The special issue contains an obituary, composed of six parts, written independently by different authors, which highlight various aspects of Barry’s life and work from different angles and is illustrated by many pictures.

The mathematical substance of this special issue consists of nine mathematical papers, falling into three different categories:

  • (a) Papers to which Barry contributed himself but which could not be published earlier; these include the papers Splitting and jump inversion in the Turing degrees by Cooper, Li, & Xia and Linearisations and the Ershov hierarchy by Cooper, Gay, Harris, Lee, & Morphett.

  • (b) Papers co-authored by Barry’s doctoral students; these include the papers Pointed computations and Martin-Löf randomness by Barmpalias, Lewis-Pye, & Li, The jump hierarchy in the enumeration degrees by Ganchev & Soskova and The search for natural definability in the Turing degrees by Lewis-Pye. The last paper in this category is an expository article that came out of a course taught by Lewis-Pye at the University of Notre Dame in 2010, covering topics of great interest to Barry.

  • (c) Papers by friends and collaborators of Barry’s; these include the papers Automorphism bases for the recursively enumerable degrees by Ambos-Spies, A probabilistic anytime algorithm for the halting problem by Calude and Dumitrescu, Finitely generated semiautomatic groups by Jain, Khoussainov, & Stephan, and Extending Cooper’s theorem to Δ30 Turing degrees by Selivanov and Yamaleev.

With these mathematical contributions, the authors pay tribute to Barry’s input to the mathematical theory of computability.
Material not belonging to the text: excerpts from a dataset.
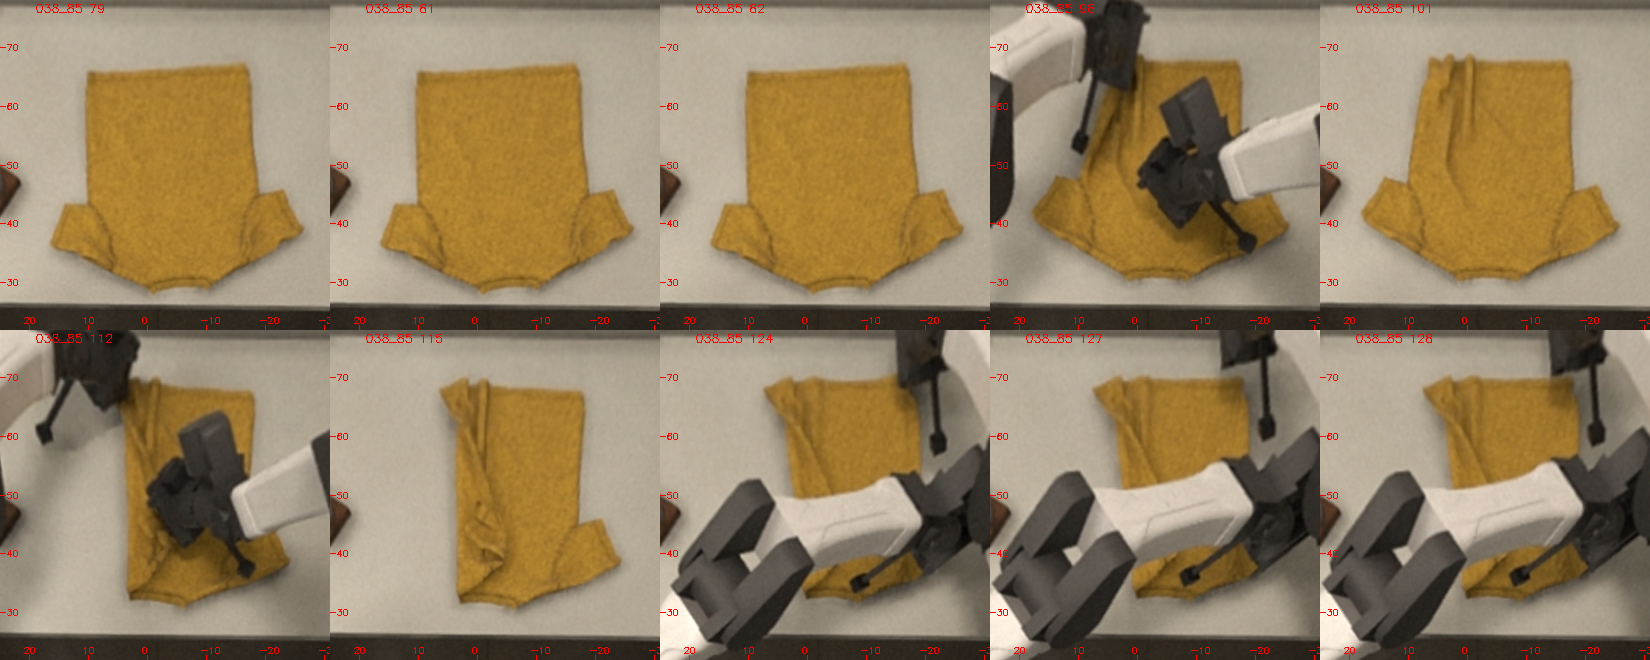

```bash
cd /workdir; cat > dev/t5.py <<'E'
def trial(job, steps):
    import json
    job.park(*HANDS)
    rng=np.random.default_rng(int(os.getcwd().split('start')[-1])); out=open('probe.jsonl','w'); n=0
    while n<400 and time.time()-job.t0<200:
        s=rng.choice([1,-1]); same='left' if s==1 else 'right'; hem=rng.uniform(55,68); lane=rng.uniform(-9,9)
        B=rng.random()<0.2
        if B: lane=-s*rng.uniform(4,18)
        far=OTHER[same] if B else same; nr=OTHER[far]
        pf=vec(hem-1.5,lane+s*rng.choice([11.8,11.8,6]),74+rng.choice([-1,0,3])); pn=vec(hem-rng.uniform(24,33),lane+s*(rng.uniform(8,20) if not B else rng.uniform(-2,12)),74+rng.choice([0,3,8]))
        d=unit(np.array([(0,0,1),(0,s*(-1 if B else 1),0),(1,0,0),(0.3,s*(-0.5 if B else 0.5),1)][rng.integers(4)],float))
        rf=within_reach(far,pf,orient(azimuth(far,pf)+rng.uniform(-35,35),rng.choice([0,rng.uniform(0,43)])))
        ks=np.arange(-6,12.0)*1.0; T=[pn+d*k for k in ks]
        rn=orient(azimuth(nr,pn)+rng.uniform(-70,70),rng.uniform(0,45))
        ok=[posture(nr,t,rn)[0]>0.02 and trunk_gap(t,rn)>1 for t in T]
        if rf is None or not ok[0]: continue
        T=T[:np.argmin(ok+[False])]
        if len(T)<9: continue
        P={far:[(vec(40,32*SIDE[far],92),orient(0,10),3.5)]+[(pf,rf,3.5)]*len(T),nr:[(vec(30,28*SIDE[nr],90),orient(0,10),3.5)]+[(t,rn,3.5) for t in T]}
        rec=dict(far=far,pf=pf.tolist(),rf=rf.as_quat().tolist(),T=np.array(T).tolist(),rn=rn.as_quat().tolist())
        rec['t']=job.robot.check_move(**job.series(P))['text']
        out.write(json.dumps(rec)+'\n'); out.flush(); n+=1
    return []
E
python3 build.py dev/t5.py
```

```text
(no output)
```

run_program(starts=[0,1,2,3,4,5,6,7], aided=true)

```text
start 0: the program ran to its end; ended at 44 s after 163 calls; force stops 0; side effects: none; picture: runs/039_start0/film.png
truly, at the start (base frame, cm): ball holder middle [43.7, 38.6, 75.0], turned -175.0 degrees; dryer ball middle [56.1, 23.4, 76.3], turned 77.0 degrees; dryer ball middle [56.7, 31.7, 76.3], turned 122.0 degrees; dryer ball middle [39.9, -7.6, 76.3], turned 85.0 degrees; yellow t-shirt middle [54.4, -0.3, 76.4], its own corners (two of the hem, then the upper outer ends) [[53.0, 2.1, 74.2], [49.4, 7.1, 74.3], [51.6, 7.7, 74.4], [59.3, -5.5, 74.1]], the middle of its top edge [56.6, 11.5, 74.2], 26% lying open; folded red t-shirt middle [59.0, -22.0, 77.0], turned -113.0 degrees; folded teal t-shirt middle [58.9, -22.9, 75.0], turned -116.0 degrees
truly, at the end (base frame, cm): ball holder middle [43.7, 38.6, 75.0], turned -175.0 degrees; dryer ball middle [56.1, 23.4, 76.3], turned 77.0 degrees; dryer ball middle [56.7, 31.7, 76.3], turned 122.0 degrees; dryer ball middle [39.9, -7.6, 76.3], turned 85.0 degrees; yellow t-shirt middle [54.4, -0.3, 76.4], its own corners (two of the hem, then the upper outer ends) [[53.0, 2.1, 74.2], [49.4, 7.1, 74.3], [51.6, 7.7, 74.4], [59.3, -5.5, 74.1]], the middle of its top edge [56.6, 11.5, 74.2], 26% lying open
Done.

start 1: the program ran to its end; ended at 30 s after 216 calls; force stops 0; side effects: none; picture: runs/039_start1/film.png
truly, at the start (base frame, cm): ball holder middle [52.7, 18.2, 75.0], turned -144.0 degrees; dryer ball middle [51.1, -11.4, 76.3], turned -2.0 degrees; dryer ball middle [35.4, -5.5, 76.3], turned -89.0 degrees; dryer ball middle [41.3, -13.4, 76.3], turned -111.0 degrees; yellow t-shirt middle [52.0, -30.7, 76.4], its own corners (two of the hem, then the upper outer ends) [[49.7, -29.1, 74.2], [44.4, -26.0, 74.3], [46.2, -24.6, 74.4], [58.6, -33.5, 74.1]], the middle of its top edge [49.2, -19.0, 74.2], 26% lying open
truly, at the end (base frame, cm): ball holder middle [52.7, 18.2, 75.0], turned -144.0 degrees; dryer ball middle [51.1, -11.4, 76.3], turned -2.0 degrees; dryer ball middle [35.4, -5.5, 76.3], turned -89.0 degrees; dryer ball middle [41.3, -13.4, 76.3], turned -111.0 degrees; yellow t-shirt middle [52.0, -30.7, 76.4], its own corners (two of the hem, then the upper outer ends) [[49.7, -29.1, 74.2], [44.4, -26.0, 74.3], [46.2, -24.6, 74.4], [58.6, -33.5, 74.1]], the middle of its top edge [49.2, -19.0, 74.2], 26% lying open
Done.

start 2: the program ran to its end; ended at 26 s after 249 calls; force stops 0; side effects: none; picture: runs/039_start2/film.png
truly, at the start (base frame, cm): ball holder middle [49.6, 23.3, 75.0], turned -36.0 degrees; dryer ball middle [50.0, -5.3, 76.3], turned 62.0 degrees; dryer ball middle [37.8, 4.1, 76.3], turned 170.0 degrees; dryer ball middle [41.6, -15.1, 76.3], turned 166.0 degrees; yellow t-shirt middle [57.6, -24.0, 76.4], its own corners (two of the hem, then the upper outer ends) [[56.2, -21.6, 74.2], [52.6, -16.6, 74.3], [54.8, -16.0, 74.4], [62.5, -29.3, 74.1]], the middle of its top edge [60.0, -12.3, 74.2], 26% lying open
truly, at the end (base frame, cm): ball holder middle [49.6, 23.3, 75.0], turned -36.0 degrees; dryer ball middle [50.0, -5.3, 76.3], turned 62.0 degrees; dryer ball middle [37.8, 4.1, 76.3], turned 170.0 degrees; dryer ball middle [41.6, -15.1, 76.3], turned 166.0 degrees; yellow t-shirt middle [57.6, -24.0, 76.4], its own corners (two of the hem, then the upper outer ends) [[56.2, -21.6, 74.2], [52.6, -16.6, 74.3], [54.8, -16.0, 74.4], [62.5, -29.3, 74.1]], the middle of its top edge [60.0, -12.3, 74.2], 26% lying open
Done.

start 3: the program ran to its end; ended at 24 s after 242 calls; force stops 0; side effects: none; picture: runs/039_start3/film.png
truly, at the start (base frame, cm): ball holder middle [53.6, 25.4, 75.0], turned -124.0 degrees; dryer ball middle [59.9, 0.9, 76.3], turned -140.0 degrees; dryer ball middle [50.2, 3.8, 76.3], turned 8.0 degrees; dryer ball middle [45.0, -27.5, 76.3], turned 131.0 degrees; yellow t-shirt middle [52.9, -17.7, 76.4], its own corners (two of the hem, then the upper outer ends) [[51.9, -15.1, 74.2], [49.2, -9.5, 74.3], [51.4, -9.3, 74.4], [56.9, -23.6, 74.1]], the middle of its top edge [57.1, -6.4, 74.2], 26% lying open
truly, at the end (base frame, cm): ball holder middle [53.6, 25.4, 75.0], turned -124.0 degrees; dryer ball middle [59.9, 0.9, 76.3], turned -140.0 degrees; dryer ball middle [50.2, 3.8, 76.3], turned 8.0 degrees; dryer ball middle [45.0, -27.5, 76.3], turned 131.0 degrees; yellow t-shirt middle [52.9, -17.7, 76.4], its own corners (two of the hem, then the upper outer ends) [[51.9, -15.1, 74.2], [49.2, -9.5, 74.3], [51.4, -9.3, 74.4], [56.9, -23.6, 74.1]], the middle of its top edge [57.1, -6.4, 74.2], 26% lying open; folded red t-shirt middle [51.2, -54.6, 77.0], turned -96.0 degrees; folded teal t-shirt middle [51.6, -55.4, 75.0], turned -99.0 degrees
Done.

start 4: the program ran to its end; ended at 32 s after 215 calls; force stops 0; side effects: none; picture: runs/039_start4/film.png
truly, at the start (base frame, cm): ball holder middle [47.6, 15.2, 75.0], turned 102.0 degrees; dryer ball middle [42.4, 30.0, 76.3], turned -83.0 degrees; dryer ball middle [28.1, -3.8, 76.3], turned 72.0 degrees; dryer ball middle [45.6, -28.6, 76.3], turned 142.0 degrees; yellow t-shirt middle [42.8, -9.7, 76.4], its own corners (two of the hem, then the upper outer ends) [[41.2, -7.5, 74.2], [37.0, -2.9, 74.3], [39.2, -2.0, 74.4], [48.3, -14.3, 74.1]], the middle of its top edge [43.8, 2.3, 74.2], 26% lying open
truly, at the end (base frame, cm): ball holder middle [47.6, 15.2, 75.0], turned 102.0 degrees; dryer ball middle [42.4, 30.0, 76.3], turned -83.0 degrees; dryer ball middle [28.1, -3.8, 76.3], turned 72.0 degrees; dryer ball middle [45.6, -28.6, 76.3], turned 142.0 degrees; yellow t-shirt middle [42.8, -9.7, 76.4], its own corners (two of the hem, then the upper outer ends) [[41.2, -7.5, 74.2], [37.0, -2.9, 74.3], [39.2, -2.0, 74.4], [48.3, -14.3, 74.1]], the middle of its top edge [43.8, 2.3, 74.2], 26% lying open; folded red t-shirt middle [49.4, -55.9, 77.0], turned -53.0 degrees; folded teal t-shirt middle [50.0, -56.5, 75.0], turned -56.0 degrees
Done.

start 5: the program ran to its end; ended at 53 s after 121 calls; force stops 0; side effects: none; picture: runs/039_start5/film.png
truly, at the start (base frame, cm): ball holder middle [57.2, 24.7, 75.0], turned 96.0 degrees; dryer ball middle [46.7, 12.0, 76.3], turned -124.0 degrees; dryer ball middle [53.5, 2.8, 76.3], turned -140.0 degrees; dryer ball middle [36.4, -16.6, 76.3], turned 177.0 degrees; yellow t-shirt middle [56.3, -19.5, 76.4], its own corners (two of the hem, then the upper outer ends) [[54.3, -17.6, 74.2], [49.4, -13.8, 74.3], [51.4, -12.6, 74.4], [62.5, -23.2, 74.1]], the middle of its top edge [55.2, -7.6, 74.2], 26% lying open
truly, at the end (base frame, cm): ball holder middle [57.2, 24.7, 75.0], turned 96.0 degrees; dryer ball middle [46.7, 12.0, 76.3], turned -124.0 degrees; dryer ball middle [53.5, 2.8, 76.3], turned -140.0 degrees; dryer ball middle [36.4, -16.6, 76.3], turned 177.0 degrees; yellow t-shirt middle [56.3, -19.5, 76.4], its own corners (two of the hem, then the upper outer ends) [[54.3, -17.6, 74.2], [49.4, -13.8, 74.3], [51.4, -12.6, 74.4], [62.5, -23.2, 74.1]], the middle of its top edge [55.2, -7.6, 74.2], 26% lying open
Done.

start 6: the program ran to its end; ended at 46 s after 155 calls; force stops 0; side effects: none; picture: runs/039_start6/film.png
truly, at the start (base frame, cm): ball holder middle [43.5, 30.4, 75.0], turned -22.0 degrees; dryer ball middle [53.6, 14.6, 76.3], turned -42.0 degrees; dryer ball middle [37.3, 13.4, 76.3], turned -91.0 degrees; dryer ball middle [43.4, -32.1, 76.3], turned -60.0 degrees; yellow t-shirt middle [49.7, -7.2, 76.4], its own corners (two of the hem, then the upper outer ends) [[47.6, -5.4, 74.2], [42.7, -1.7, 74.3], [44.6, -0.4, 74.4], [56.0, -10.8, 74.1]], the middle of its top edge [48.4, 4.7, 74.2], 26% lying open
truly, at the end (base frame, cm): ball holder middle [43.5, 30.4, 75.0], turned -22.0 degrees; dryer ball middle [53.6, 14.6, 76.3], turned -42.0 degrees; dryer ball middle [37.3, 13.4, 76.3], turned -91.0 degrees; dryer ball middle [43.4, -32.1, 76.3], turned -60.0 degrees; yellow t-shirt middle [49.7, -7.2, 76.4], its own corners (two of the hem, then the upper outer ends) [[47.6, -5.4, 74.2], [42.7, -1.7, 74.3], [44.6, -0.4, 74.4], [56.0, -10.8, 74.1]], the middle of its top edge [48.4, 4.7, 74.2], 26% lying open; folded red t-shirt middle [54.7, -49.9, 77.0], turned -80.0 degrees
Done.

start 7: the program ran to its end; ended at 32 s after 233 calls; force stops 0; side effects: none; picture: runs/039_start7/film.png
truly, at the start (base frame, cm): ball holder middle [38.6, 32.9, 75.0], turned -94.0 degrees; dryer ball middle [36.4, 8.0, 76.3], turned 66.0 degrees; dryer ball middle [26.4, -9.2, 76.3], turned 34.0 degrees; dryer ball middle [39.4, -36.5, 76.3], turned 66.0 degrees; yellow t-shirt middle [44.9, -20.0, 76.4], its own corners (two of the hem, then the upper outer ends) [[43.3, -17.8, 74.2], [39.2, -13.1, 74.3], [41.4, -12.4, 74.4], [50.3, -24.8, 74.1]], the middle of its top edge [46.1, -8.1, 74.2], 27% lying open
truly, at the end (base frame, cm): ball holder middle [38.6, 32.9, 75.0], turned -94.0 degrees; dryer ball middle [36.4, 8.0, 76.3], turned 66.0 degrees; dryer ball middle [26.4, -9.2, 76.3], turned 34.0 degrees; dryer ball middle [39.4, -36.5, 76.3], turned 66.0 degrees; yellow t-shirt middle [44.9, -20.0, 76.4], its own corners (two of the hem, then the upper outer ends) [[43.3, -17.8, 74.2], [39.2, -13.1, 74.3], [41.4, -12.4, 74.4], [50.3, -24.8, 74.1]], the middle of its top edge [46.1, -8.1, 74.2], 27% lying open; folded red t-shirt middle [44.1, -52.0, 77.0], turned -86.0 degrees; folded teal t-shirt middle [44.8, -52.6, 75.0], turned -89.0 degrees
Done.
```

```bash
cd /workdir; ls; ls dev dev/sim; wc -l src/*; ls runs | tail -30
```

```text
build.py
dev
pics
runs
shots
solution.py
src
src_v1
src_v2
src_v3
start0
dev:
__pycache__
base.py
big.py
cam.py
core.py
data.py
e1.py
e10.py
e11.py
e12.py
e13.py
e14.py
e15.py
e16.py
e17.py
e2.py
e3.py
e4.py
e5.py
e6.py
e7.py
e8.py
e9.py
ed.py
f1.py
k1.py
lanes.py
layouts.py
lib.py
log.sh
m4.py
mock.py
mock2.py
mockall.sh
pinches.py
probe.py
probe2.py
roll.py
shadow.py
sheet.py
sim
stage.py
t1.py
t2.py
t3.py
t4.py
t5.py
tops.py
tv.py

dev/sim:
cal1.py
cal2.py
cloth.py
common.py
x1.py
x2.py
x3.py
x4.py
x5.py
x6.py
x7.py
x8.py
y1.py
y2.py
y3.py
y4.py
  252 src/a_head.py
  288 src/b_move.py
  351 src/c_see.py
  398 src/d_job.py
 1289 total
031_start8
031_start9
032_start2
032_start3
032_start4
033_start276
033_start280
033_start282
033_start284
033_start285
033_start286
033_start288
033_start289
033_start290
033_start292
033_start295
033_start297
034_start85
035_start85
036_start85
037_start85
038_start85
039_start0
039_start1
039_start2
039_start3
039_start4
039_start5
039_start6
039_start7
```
Of course, Barry’s interests, especially in the last decade, were considerably wider than that: he believed that Computability is one of the fundamental concepts of the world and should be seen in a triad together with Nature and Science. The scope of this journal and of the conference series Computability in Europe, reaching out well beyond mathematics and theoretical computer science to research in the natural sciences, philosophy and history, can be seen as the reflection of Barry’s belief in the fundamentality of Computability.

References

[1] 

B. Löwe, Barry Cooper (1943–2015): The engine of computability in Europe, Computability 5: (1) ((2016) ), 3–11. doi:10.3233/COM-160052.